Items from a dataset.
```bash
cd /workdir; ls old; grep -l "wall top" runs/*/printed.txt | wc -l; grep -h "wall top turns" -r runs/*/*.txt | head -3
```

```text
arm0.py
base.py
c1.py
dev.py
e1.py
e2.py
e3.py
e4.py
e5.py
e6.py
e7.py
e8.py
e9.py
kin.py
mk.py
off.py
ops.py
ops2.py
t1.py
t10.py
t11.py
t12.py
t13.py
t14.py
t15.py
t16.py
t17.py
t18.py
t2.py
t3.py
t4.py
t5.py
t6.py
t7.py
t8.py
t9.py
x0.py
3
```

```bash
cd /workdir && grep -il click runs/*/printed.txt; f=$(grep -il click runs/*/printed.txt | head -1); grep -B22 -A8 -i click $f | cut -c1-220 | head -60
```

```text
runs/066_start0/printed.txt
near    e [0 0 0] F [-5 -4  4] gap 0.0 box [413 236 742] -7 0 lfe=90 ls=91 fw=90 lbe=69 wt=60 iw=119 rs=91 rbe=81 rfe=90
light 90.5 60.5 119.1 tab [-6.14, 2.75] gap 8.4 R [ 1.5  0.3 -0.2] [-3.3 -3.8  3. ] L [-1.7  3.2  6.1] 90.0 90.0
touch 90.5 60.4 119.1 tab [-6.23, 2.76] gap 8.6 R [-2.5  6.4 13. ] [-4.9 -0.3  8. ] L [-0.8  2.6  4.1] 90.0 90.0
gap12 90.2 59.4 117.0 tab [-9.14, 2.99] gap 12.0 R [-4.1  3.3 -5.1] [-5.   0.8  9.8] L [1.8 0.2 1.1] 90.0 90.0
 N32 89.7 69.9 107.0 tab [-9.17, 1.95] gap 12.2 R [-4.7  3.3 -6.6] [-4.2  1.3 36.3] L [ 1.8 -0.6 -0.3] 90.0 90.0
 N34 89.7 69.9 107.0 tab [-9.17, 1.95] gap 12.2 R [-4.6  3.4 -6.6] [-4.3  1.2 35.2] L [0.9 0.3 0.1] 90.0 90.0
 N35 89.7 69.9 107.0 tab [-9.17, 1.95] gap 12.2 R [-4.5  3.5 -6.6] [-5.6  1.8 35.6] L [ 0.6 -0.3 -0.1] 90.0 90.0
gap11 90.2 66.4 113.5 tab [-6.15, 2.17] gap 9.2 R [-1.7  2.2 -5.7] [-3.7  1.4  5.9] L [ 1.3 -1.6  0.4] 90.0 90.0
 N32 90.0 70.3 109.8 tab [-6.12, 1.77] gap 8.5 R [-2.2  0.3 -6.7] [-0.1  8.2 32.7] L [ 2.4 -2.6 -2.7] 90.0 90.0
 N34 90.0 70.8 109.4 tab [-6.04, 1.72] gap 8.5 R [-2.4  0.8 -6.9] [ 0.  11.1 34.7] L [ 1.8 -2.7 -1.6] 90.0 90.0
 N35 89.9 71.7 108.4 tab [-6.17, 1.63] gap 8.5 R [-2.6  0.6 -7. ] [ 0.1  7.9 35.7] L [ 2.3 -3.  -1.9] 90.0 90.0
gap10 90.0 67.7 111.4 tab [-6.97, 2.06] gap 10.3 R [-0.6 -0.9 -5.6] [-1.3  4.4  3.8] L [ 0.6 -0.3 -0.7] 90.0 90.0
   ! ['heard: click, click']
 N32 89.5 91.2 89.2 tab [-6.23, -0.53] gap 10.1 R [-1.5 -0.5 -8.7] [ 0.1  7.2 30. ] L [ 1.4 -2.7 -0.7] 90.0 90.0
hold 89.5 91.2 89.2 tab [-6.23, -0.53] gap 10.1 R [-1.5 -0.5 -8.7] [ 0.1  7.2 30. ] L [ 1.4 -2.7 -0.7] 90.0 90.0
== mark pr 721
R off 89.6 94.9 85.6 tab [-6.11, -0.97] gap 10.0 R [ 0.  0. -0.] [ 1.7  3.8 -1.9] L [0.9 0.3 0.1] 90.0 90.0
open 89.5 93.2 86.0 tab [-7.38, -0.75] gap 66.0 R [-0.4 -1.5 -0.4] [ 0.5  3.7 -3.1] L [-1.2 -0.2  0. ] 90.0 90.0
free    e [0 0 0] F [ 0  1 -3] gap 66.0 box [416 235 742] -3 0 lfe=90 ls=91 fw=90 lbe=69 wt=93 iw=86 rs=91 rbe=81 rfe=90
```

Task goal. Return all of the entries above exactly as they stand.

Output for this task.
```bash
cd /workdir; ls old; grep -l "wall top" runs/*/printed.txt | wc -l; grep -h "wall top turns" -r runs/*/*.txt | head -3
```

```text
arm0.py
base.py
c1.py
dev.py
e1.py
e2.py
e3.py
e4.py
e5.py
e6.py
e7.py
e8.py
e9.py
kin.py
mk.py
off.py
ops.py
ops2.py
t1.py
t10.py
t11.py
t12.py
t13.py
t14.py
t15.py
t16.py
t17.py
t18.py
t2.py
t3.py
t4.py
t5.py
t6.py
t7.py
t8.py
t9.py
x0.py
3
```

```bash
cd /workdir && grep -il click runs/*/printed.txt; f=$(grep -il click runs/*/printed.txt | head -1); grep -B22 -A8 -i click $f | cut -c1-220 | head -60
```

```text
runs/066_start0/printed.txt
near    e [0 0 0] F [-5 -4  4] gap 0.0 box [413 236 742] -7 0 lfe=90 ls=91 fw=90 lbe=69 wt=60 iw=119 rs=91 rbe=81 rfe=90
light 90.5 60.5 119.1 tab [-6.14, 2.75] gap 8.4 R [ 1.5  0.3 -0.2] [-3.3 -3.8  3. ] L [-1.7  3.2  6.1] 90.0 90.0
touch 90.5 60.4 119.1 tab [-6.23, 2.76] gap 8.6 R [-2.5  6.4 13. ] [-4.9 -0.3  8. ] L [-0.8  2.6  4.1] 90.0 90.0
gap12 90.2 59.4 117.0 tab [-9.14, 2.99] gap 12.0 R [-4.1  3.3 -5.1] [-5.   0.8  9.8] L [1.8 0.2 1.1] 90.0 90.0
 N32 89.7 69.9 107.0 tab [-9.17, 1.95] gap 12.2 R [-4.7  3.3 -6.6] [-4.2  1.3 36.3] L [ 1.8 -0.6 -0.3] 90.0 90.0
 N34 89.7 69.9 107.0 tab [-9.17, 1.95] gap 12.2 R [-4.6  3.4 -6.6] [-4.3  1.2 35.2] L [0.9 0.3 0.1] 90.0 90.0
 N35 89.7 69.9 107.0 tab [-9.17, 1.95] gap 12.2 R [-4.5  3.5 -6.6] [-5.6  1.8 35.6] L [ 0.6 -0.3 -0.1] 90.0 90.0
gap11 90.2 66.4 113.5 tab [-6.15, 2.17] gap 9.2 R [-1.7  2.2 -5.7] [-3.7  1.4  5.9] L [ 1.3 -1.6  0.4] 90.0 90.0
 N32 90.0 70.3 109.8 tab [-6.12, 1.77] gap 8.5 R [-2.2  0.3 -6.7] [-0.1  8.2 32.7] L [ 2.4 -2.6 -2.7] 90.0 90.0
 N34 90.0 70.8 109.4 tab [-6.04, 1.72] gap 8.5 R [-2.4  0.8 -6.9] [ 0.  11.1 34.7] L [ 1.8 -2.7 -1.6] 90.0 90.0
 N35 89.9 71.7 108.4 tab [-6.17, 1.63] gap 8.5 R [-2.6  0.6 -7. ] [ 0.1  7.9 35.7] L [ 2.3 -3.  -1.9] 90.0 90.0
gap10 90.0 67.7 111.4 tab [-6.97, 2.06] gap 10.3 R [-0.6 -0.9 -5.6] [-1.3  4.4  3.8] L [ 0.6 -0.3 -0.7] 90.0 90.0
   ! ['heard: click, click']
 N32 89.5 91.2 89.2 tab [-6.23, -0.53] gap 10.1 R [-1.5 -0.5 -8.7] [ 0.1  7.2 30. ] L [ 1.4 -2.7 -0.7] 90.0 90.0
hold 89.5 91.2 89.2 tab [-6.23, -0.53] gap 10.1 R [-1.5 -0.5 -8.7] [ 0.1  7.2 30. ] L [ 1.4 -2.7 -0.7] 90.0 90.0
== mark pr 721
R off 89.6 94.9 85.6 tab [-6.11, -0.97] gap 10.0 R [ 0.  0. -0.] [ 1.7  3.8 -1.9] L [0.9 0.3 0.1] 90.0 90.0
open 89.5 93.2 86.0 tab [-7.38, -0.75] gap 66.0 R [-0.4 -1.5 -0.4] [ 0.5  3.7 -3.1] L [-1.2 -0.2  0. ] 90.0 90.0
free    e [0 0 0] F [ 0  1 -3] gap 66.0 box [416 235 742] -3 0 lfe=90 ls=91 fw=90 lbe=69 wt=93 iw=86 rs=91 rbe=81 rfe=90
```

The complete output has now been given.